|Never Designed for Touch|
|The Windows interface does not work with a pen let alone a finger... Steve Ballmer may like his strategy, but the consumer does not.|
Trying to fit a desktop operating system in the tablet will never work. These tablets require a new operating system built around its touch display and power sipping processors. Microsoft has been trying to fit Windows into a tablet since 2001. Each time they have tried and failed. The last Windows tablet was the HP Slate, which topped out at 9,000 units sold. These HP Slates could not compete with the iPad three months ago, why does Microsoft think that these new ones will? It may still be up for debate whether Windows belongs on a desktop, but we know that it does not belong on a tablet.
The New York Times is reporting that Microsoft will be coming out with new tablets next month at CES. Before the iPad was released, Microsoft had almost no competition and they still failed. Now these new tablets will have to compete against the iPad. Apple has sold more tablets than anyone else combined. When these new tablets are released, the failures of Windows on the tablet will be obvious when compared to the iPad.
The Windows interface does not work with a pen let alone a finger. Putting all the applications and files into a start menu and then making the user try to click that, it is asking for trouble. Trying to click on that start menu will drive most to toss their shiny new tablets across the room with frustration. Add to that, trying the close windows, clicking on small pop ups, finding a command buried deep in a menu system, all these will continue to frustrate the average user. Windows is not built with touch in mind, it was built for the mouse.
All of the these Windows tablets will require an x86 processor. The current crop of desktop processors run too hot and require too much power to be feasible inside a tablet. Intel's ATOM processor will be the most likely candidate for these tablets. The ATOM is the same processor used in most netbooks out there today. Anybody with a netbook will tell you they are very slow compared to a laptop machine. Buying a Windows tablet will be like buying a netbook without a keyboard. Not only will these tablet be slow, they will also have poor battery performance. Intel's ATOM processor uses more power than the iPad ARM processor. Windows tablets will run slowly and won't come close to matching the iPad's 10 hour battery life.
Not only will the operating system run slow, but the applications will as well. Since these tablet will run Windows, users will install their desktop applications on it like Microsoft Office. These applications are not designed to be efficient, so they end up being processor intensive. This is not a problem on most desktops or laptops, since they have more than enough power. This is not true for today's tablets, since they have less power than their desktop counterparts. Putting desktop applications on a tablet will cause these tablets to run even slower. A slow operating system combined with slow applications create a horrible user experience. These tablets never succeeded when they were alone in the market and now they have competition. Apple's iPad is the competition now, which has addressed all of these issues with the Windows tablet.

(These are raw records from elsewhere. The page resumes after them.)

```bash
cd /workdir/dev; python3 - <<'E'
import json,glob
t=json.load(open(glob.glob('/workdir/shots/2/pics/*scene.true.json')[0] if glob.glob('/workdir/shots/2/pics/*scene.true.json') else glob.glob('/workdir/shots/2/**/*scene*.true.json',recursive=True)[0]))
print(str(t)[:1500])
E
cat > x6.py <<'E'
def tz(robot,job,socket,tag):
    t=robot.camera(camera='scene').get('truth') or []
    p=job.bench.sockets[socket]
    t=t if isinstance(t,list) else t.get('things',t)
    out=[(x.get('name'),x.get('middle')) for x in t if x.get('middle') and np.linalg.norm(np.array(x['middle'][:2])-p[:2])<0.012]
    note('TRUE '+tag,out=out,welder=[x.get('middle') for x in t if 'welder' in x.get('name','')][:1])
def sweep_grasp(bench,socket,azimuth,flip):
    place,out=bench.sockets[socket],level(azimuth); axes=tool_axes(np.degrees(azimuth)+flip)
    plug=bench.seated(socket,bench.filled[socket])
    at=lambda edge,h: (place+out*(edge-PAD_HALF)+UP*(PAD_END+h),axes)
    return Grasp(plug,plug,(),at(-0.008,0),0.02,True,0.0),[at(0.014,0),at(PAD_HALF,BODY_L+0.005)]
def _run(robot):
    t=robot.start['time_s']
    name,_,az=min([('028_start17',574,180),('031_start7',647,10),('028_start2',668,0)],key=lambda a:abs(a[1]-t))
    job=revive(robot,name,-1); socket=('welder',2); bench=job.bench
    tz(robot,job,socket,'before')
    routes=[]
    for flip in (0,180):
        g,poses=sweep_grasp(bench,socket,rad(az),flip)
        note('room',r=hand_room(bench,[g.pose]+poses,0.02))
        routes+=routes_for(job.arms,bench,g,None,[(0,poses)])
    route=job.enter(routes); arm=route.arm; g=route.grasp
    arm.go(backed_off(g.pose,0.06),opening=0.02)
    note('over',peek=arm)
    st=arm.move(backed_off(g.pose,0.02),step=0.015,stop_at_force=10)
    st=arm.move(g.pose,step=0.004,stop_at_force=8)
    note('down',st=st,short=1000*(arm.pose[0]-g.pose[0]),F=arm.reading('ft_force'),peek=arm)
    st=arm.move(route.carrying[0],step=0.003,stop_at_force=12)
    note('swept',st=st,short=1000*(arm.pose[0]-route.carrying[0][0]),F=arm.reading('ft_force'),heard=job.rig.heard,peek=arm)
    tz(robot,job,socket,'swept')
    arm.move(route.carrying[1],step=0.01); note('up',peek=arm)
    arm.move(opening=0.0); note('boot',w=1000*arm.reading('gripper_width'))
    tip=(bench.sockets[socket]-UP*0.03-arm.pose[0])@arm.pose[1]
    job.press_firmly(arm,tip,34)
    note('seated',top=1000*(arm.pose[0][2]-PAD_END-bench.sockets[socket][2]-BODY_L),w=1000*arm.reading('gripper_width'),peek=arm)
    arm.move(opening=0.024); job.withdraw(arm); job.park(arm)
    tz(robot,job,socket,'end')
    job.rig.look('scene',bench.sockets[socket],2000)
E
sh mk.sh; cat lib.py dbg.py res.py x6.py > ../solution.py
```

The iPad was created with a new operating system based on the iPhone. It has a touch interface, creating a great user experience. This operating system was designed to be efficient on today's low power ARM chips. When Apple added the app store, they also introduced a whole new set of efficient applications that were also built for the touch interface and ARM processor. Apple has invented a new type of tablet without any desktop legacy holding it back. Analysts' Predict the iPad will sell over 10 million units this year so it looks like a winner.
Microsoft is going to try to compete with the hottest selling customer device by sticking Windows in a small box and getting rid of the keyboard. Looks like Microsoft will keep doing the same things over and over and hope to get a different result. Steve Ballmer may like his strategy, but the consumer does not. Microsoft's new tablets will fail like all their other tablets before it, because they have no vision for the tablet; Apple does.